Note: To read the original report regarding the Klippers’ financial situation, click here.

Courtesy of Iron Horse Kindersley Klippers

Courtesy of Iron Horse Kindersley Klippers

The West Central Events Centre (WCEC) looked a bit different last weekend when the Iron Horse Kindersley Klippers faced the Melfort Mustangs. For the first time in a while, there was life in the building.

It was a heartening sight after the Klippers had announced its financial situation earlier in the week. The Klippers are $150,000 in debt. Simply put, if things do not change the community is in serious risk of losing its junior hockey team. That’s why it was uplifting to see the arena with some passion in it during what was one of the best junior hockey games played in the arena this season. Two of the nation’s best teams squared off in the WCEC with the 11th-ranked Klippers defeating the ninth-ranked Mustangs 3-2 in a shootout.

It’s been disheartening to be at the arena for a Klippers game and sometimes see hardly 150 people in the stands for a game. At some points, it has been common to see the arena filled with more fans from the opposing team than Kindersley’s own. That was most notable back in January when some loud, rambunctious Flin Flon Bombers fans had turned Kindersley’s arena into a version of Flin Flon’s Whitney Forum.

But that wasn’t the case last weekend. Fans came out dressed in spandex costumes. Noise makers were evidently heard being rattled by Klippers fans following great saves from goaltender Evan Weninger. Young fans wearing Klippers jerseys pressed their noses against the glass and looked awestruck as bodies on the ice sped by them. Their signs cheering on their favourite player and billet-brothers lined the glass at the far end of the arena.

Yes, there were Melfort fans in the arena, and they were certainly heard. But for one of the first times this season, the approximate 800 fans (according to the SJHL stat box) in the arena made it feel like a Klippers home game. And the Klippers noticed.

“Awesome. It was awesome,” head coach and general manager Rockie Zinger said of the turnout. “The guys notice that there’s more people in there…our guys feed off the energy.”

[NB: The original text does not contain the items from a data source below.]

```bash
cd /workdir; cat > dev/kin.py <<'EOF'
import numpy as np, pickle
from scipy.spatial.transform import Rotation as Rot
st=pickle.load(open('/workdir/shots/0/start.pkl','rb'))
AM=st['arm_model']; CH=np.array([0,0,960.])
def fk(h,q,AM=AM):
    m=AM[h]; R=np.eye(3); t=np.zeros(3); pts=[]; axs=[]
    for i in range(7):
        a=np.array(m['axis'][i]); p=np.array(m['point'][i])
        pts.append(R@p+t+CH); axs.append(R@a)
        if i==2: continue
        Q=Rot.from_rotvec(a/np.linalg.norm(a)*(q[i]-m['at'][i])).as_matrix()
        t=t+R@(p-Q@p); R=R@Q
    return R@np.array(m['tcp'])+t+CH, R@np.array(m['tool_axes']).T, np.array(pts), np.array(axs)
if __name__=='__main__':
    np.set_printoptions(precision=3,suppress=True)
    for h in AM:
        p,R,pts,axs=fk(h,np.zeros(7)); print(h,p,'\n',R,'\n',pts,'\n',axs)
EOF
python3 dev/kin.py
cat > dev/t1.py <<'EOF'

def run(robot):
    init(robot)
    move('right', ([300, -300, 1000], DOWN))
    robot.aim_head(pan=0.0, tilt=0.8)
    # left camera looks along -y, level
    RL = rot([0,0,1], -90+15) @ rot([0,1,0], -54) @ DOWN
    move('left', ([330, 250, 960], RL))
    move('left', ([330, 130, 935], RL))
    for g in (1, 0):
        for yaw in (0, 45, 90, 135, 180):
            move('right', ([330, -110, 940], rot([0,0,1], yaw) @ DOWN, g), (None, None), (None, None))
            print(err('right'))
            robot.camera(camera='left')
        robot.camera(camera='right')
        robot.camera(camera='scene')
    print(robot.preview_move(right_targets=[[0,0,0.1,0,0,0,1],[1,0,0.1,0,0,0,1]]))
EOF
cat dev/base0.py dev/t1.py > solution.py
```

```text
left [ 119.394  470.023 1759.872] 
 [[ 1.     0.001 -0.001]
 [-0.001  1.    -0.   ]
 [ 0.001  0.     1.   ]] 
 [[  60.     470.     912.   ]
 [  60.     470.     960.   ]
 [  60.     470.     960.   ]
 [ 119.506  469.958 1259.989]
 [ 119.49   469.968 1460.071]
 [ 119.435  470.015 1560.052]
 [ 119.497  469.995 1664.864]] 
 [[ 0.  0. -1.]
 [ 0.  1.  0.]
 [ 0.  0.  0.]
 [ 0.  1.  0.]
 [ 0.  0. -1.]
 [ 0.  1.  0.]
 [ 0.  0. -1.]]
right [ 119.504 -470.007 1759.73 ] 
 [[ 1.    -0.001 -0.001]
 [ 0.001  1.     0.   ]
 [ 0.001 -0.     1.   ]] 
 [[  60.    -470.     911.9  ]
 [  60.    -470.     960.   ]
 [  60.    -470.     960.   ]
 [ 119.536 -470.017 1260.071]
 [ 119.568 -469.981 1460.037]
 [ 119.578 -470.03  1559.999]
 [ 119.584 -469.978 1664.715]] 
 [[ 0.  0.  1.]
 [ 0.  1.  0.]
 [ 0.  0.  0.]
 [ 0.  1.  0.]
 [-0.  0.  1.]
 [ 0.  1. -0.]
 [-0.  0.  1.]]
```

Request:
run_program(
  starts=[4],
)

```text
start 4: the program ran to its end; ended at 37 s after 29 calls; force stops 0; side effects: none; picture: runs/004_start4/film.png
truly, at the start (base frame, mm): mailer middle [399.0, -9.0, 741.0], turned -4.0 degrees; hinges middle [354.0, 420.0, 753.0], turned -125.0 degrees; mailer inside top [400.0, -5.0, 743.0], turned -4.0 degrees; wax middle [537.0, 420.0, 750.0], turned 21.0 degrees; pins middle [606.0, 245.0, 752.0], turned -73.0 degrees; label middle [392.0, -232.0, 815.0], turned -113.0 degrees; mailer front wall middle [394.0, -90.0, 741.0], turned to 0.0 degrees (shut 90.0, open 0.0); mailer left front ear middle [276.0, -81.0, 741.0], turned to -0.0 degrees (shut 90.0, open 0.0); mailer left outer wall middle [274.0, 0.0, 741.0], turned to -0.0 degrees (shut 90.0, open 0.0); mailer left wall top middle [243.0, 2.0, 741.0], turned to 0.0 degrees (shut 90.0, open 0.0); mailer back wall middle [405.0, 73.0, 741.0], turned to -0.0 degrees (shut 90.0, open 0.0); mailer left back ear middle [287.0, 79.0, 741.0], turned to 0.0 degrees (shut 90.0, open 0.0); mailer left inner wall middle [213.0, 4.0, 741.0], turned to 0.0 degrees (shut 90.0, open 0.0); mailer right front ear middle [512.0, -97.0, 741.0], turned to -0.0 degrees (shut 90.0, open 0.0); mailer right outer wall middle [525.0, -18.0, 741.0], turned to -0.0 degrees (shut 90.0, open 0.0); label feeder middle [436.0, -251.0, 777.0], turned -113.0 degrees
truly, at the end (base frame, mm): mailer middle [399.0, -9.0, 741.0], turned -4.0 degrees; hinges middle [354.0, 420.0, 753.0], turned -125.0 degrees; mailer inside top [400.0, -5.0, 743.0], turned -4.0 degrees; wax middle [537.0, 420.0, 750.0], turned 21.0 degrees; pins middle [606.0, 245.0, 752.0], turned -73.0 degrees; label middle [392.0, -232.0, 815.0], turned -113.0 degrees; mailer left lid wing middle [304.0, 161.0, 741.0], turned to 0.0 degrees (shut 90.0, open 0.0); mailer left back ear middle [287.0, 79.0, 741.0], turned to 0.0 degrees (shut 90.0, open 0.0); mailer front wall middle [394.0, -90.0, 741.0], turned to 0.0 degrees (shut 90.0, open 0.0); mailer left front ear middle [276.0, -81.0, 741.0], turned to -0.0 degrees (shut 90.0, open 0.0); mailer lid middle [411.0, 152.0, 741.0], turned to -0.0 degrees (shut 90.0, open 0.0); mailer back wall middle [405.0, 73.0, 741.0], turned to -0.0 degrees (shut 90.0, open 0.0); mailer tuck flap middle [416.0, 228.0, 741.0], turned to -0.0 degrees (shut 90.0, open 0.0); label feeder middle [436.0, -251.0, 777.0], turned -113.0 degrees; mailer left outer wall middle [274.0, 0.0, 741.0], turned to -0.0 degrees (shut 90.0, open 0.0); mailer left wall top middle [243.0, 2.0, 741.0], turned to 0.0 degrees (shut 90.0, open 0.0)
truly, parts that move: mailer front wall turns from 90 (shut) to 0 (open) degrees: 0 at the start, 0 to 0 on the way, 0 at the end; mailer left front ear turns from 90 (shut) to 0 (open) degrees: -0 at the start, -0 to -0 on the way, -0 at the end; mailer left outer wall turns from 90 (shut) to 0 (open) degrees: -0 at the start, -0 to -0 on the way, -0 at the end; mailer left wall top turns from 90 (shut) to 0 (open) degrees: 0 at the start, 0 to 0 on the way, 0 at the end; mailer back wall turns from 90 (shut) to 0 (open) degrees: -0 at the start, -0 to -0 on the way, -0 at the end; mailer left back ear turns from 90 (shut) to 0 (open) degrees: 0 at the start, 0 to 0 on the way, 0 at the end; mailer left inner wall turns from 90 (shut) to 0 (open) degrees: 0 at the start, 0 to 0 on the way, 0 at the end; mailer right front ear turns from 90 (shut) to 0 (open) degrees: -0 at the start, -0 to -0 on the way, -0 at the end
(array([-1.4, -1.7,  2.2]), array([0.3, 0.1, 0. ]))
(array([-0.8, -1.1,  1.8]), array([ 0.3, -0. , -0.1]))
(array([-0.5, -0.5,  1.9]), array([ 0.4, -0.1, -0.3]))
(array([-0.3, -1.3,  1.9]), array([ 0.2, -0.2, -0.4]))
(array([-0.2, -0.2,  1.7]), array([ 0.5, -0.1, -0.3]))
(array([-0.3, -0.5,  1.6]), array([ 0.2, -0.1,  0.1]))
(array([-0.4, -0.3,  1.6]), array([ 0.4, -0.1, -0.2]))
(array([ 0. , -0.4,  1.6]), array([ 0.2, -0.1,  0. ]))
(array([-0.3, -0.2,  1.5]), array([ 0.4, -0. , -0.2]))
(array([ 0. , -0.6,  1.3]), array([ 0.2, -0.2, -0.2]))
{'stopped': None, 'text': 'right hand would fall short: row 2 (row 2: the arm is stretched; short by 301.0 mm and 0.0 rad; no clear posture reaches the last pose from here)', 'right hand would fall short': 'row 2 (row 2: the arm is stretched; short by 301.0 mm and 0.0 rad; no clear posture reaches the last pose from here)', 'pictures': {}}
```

There shouldn’t be a doubt in the minds of anyone; the fans at the arena contributed to the Klippers’ success. Home-ice advantage is a real thing in hockey and you – the fans – contributed to that win. The Klippers have the best home-ice record in the SJHL this season with a 21-3-0-1 record in the West Central Events Centre.

There’s success on the ice. Yet, the only noise to be heard in the building for much of the season was the boom of an air horn followed by silence.

“You could tell that it was loud in our building. We didn’t need the air horn to cover up the fact that it was crickets in here,” Zinger said after the game against Melfort.

While none of the Klippers players would probably admit it. It is disheartening to play in front of an empty building. These players, some who will go on to the college level, some that will play in the Western Hockey League, and maybe even a small number who will one day get a chance in the NHL (just like Kindersley’s own Derek Dorsett), dream of the big stage. They want to play in front of fans who want them in the community.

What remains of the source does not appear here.